María Antonia que hierve todos los días el agua filtrada, y duerme todas las noches con mosquitero, se escandalizó naturalmente al oír tan horrible dislate. Con tal motivo se discutió; se habló después sin discutir; se tomó café; se volvió a discutir; se dio por terminado el almuerzo; paseamos entonces a pie por la playa; nos retratamos bajo unos árboles; y apaciguado ya el sol y repartidos en los dos autos emprendimos el camino de Caracas. Antes de subir al automóvil yo había advertido:
—Quisiera ir delante con el chauffeur para ver mejor el camino.
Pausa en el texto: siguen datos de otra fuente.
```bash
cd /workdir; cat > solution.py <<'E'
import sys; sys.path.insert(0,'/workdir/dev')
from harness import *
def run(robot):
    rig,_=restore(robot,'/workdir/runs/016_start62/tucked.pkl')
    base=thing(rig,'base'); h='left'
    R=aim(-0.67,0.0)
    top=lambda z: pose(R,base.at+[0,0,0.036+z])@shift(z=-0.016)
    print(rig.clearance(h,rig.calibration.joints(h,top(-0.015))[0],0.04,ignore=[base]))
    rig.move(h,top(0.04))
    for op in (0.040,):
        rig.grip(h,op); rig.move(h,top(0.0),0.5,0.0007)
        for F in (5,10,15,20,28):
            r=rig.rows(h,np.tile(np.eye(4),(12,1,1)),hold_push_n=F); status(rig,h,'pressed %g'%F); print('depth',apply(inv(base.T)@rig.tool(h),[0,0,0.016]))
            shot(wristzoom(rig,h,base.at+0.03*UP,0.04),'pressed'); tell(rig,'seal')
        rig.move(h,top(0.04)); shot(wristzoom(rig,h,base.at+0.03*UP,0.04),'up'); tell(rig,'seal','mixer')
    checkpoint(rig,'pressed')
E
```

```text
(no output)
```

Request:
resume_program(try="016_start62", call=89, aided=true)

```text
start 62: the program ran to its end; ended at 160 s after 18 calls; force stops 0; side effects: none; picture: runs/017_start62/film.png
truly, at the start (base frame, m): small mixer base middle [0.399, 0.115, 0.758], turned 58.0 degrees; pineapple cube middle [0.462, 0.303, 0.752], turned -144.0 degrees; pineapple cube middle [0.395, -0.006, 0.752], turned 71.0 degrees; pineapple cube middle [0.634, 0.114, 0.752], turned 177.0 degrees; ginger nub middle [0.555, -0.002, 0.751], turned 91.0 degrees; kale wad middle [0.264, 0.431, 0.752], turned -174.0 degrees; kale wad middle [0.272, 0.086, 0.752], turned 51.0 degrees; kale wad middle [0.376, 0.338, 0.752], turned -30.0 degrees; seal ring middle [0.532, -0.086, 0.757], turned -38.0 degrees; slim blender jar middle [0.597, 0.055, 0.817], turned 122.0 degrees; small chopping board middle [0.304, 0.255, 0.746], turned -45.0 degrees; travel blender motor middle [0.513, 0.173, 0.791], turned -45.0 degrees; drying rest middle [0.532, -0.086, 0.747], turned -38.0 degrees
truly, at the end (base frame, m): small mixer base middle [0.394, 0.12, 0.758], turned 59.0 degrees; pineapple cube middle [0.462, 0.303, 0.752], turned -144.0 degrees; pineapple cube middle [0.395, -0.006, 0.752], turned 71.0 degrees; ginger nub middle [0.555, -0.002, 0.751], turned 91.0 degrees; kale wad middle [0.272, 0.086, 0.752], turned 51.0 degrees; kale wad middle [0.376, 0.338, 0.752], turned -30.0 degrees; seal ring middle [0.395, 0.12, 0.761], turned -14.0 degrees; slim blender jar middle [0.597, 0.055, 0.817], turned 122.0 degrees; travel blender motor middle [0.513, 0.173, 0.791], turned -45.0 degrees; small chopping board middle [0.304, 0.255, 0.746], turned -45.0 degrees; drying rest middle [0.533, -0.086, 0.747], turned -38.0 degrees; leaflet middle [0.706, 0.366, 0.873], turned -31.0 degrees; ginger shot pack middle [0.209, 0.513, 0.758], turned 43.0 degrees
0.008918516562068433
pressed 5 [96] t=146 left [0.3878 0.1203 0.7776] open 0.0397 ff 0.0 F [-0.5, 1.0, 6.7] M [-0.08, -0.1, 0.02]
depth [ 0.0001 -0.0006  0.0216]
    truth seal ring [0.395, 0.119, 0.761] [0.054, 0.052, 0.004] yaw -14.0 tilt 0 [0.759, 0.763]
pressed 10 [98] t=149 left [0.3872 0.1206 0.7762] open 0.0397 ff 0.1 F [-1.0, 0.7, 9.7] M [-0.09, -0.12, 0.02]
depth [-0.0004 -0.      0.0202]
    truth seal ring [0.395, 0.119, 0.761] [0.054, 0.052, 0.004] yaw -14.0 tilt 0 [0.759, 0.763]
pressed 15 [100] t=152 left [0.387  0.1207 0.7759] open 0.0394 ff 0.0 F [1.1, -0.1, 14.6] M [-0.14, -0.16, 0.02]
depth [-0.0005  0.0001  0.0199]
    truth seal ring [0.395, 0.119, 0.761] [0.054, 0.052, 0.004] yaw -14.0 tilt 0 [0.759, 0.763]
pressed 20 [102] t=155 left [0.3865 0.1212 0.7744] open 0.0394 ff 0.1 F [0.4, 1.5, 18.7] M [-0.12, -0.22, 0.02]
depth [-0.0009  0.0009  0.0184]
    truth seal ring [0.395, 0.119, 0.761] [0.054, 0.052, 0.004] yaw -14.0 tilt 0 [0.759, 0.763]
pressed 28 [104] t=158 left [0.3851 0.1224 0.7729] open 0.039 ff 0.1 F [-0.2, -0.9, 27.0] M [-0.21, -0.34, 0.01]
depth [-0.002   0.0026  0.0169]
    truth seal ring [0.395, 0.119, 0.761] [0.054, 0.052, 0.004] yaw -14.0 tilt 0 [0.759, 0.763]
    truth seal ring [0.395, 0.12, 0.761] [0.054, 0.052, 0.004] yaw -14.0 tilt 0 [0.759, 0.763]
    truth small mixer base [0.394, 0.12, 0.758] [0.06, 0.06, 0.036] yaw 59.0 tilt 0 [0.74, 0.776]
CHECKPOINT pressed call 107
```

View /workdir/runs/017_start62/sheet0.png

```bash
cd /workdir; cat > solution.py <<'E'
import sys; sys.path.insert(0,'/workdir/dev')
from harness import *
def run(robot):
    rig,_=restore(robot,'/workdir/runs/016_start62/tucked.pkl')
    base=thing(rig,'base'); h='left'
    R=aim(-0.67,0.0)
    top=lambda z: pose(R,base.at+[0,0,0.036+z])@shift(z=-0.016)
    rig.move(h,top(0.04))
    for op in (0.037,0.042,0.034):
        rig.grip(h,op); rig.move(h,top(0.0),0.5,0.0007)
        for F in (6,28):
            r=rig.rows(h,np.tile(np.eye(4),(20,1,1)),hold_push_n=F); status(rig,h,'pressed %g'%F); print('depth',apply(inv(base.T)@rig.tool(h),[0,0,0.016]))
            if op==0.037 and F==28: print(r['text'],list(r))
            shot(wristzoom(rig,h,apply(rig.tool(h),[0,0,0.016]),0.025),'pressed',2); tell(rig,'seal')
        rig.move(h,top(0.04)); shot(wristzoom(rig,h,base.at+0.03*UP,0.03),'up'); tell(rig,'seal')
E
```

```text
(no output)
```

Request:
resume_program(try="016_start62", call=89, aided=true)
Y de nuevo, tras el volar del auto por la cinta blanca de la carretera, sobre los abismos y las montañas, en silencio, desde el templo interior de mi sensibilidad, me entregué a la contemplación, a la comunión íntima con la naturaleza, a las suaves evocaciones y al miedo voluptuoso de llegar…
El viaje de Macuto a Caracas, Cristina, es una atrevida excursión por la montaña, que dura casi dos horas. Para hacer esta excursión escalan la montaña y se la disputan juntos la carretera y el tren. El tren que es pequeñito y angosto, corre sobre unos rieles muy unidos, y para correr sobre ellos tiene rastreos ondulantes de serpiente y a ratos tiene también audacias de águila. Hay veces que se desliza entre lo más oscuro y verde de la montaña y cuando se piensa que sigue escondido aún entre las malezas y las rocas que están a la falda del monte, aparece de pronto sobre un picacho, animoso y valiente, con su penacho de humo. Antes de emprender el vuelo anda primero junto al mar muy cerquita de las olas, entra por los aledaños de La Guaira y del vecino pueblo de Maiquetía, da unos cuantos rodeos indecisos y es después cuando se lanza a conquistar la montaña.
La carretera, que es más franca y menos audaz que el tren, camina también un rato junto al mar y los rieles, pasa por los dos pueblos, se aparta luego de todos y entonces ella sola en blancas espirales va enlazando la montaña con su cinta de polvo.
Cuando empezamos la ascensión tío Pancho me advirtió que aquella montaña que íbamos a escalar, estaba formada por un brazo de los Andes; y al momento el paisaje se cubrió para mis ojos de un inmenso prestigio. A decir verdad, el aspecto de la montaña es tan grandioso que no desdice en nada de su filiación. Es arrogante, misteriosa y altísima. Sus cimas dominan a Caracas y la separan del mar. Vista desde la ciudad cambia de color varias veces al día, condescendiente a los caprichos de la atmósfera que la rodea. Estos cambios y caprichos le han dado un carácter muy suyo y para interpretárselo, la copian con amor todos los pintores, la cantan con más amor aún todos los poetas y en recuerdo al conquistador que la tomó a los indios en no sé qué fecha se llama de su nombre «El Ávila».
Desde que salimos de Macuto, con la brisa azotándome el rostro, yo tenía una inquieta curiosidad por sentir muy de cerca el alma del paisaje americano y me di a buscarle con cariño en todos los detalles del trayecto.
Luego de correr junto al mar y atravesar La Guaira y los arrabales del pueblo de Maiquetía, pasamos junto a los cocales que se extienden allí cerca por la playa, y desde aquel momento atrajeron mis ojos y conquistaron mi atención los cocoteros.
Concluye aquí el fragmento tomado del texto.